初診は問診、診察カードの発行があるのでさすがにここは人が関与するのだが、再診においては受付、診察、会計、支払が全てデジタル化され、それゆえに全てがシームレスに繋がって、時間がほとんど掛からないのである。
システムや機械で代替できるところは代替され、人にしかできない医療の部分はしっかりと人の手が残っているという、ちゃんとメリハリが利き、ビジネスなり経済原理も働いているようで感心させられた。
でも本当は、スムースなのはコロナ禍で患者数が少ないから?という見立てもしたのだが、今年改めて行ってみると、スピードはこれまで通り。患者数が通常に戻った今も、しっかりとデジタルが機能していて、新しい病院の姿を実感したのだ。

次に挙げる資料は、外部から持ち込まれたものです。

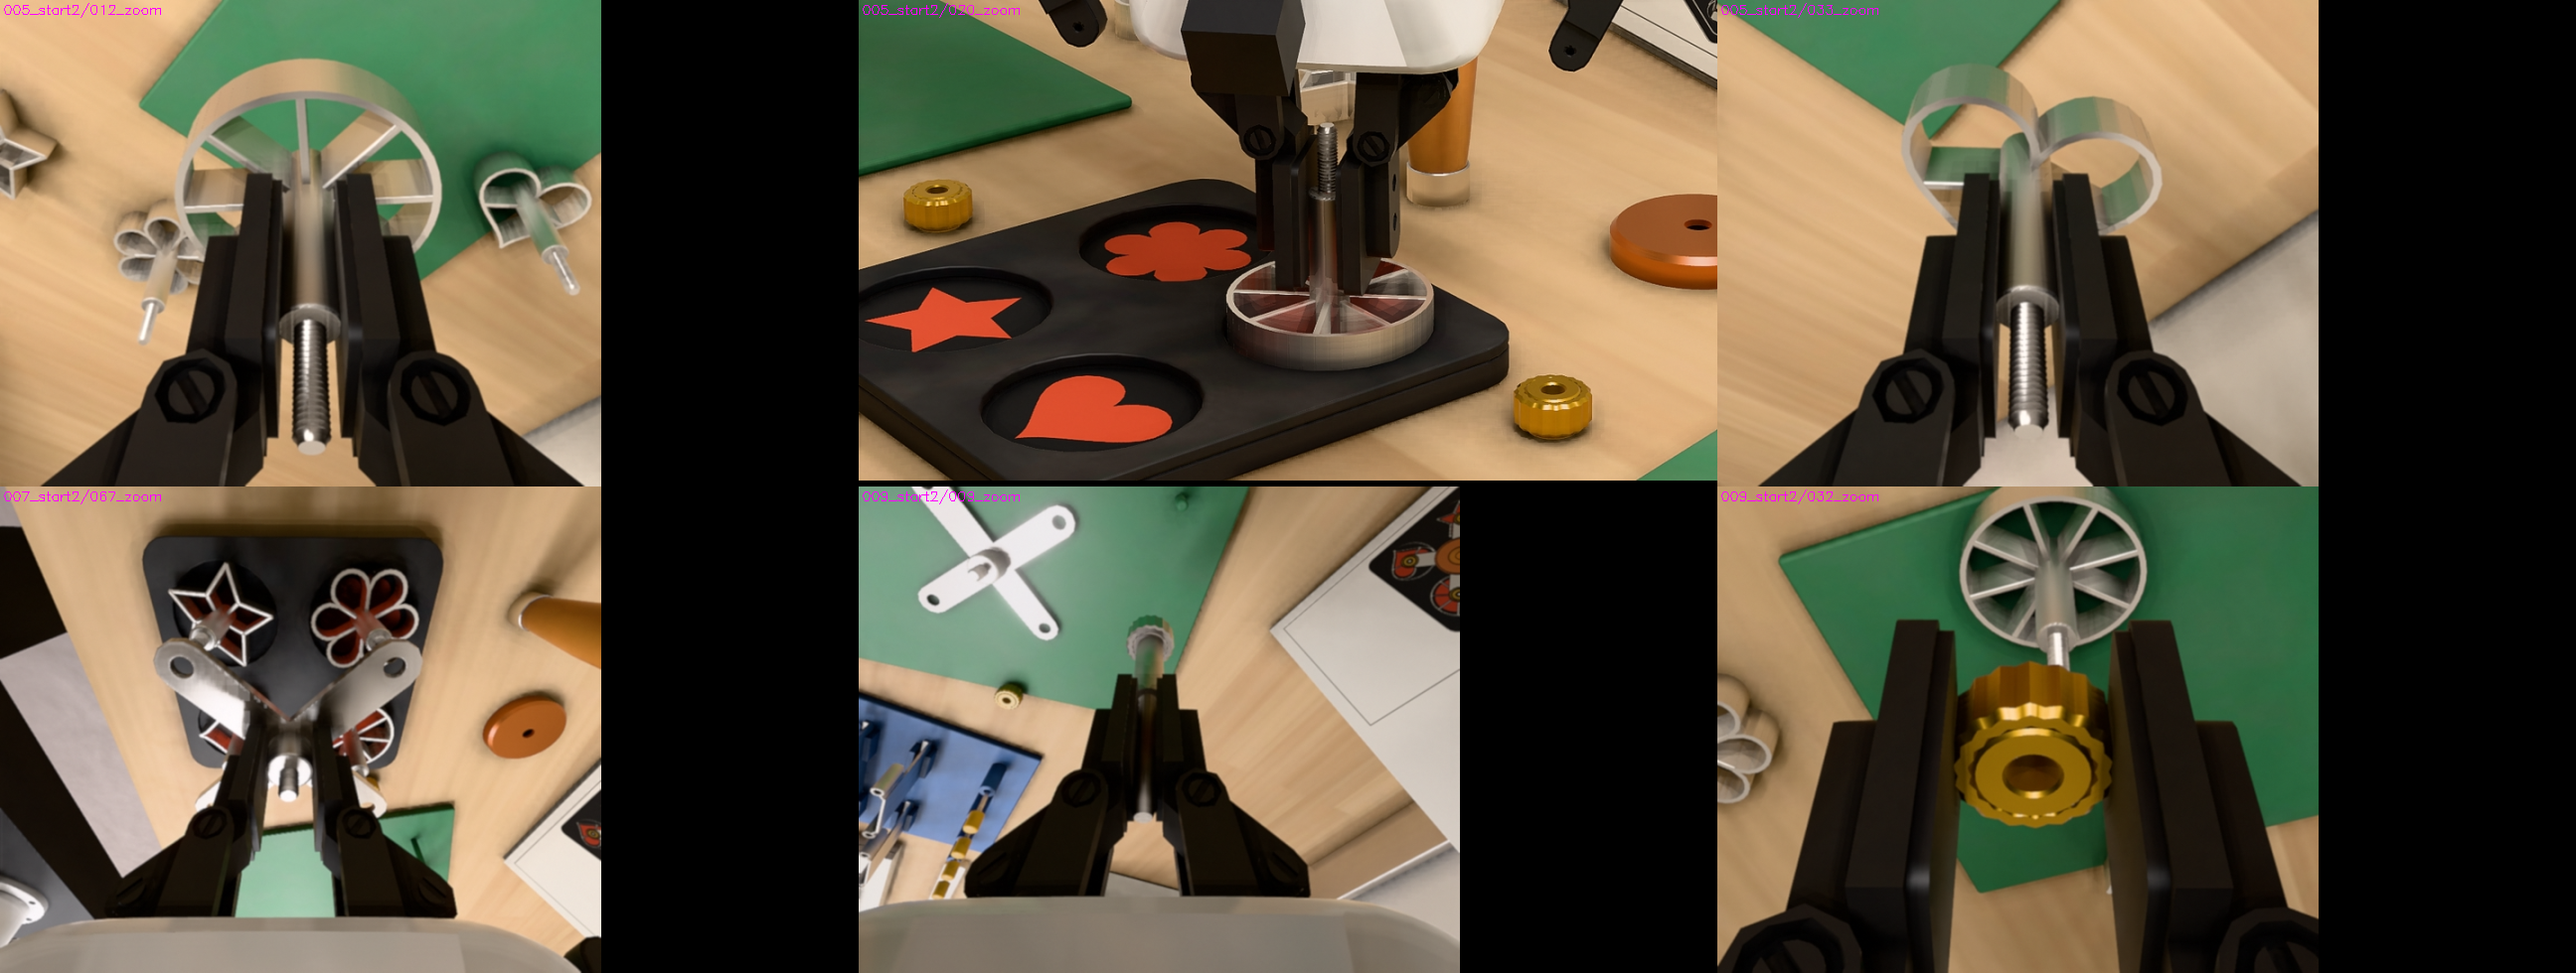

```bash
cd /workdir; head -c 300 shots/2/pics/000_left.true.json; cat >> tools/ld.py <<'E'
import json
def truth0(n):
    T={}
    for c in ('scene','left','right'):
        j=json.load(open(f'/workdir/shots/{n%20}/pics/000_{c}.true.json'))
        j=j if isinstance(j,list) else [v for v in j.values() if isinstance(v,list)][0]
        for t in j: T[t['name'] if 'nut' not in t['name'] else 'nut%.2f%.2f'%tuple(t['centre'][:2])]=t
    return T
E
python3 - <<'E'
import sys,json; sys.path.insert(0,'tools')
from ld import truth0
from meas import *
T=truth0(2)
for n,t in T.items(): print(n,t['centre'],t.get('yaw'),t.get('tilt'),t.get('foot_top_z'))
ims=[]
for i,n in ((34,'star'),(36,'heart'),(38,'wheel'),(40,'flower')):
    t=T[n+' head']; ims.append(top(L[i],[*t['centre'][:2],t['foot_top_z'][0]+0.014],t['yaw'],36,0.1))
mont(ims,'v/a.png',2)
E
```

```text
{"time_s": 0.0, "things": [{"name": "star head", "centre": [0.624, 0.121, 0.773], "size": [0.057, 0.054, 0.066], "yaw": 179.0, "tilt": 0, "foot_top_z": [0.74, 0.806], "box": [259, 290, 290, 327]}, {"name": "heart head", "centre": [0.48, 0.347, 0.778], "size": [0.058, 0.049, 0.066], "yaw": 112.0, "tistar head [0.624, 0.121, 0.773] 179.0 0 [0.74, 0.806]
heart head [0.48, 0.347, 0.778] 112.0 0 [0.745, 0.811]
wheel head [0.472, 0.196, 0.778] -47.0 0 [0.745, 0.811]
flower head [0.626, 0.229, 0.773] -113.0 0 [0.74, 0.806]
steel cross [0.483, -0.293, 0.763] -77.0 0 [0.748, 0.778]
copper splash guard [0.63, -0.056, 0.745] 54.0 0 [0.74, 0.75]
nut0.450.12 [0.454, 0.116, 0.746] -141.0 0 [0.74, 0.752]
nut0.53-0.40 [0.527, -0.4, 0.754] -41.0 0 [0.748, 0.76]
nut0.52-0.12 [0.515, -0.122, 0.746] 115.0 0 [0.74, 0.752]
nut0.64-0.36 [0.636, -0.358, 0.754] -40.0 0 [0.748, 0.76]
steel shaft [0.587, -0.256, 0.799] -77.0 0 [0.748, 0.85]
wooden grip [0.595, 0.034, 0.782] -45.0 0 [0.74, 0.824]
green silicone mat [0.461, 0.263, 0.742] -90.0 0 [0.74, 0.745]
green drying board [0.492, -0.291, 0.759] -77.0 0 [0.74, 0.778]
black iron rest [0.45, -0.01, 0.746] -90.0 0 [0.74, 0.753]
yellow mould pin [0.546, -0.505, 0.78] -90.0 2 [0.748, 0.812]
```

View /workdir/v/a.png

しかも、この1年でアプリも導入されたようで、診察カード代わりのQRやクレジットカードへのヒモ付けなどで、診察後は会計と支払いが不要でそのまま帰れるという、さらに時短が図れて利便性が上がっていたのだ。
病院DX、恐るべし。
こうした日常でDXによる利便を実体験すると、行政サービスなどは一体どうなっているの?と嘆きたくなるのだが、それはまた別の機会として、まずは我がこととして自分たちの仕事や会社においても改善の余地は多いなと感じるものである。メリハリあるDX、つまり人手とデジタルの最適な使い分けは、労働集約型の当社のような業態に本当は一番有効なのかも知れず、もはや「人がする仕事だから」を言い訳にしてはならないのだろう。
1000キロのグランドツーリング
仕事ではあるが、ここのところ最新のEVに乗る機会が増えている。先月も最新ドイツ製高級EVを用いた雑誌のタイアップ企画に立ち会ったのだが、そのEVの一番のセールスポイントは、航続距離。EVといえば当然動力や操作のすべてを電気で賄うわけだが、搭載する電池容量の大きさによって満充電で走れる距離も大きく変わってくるのだ。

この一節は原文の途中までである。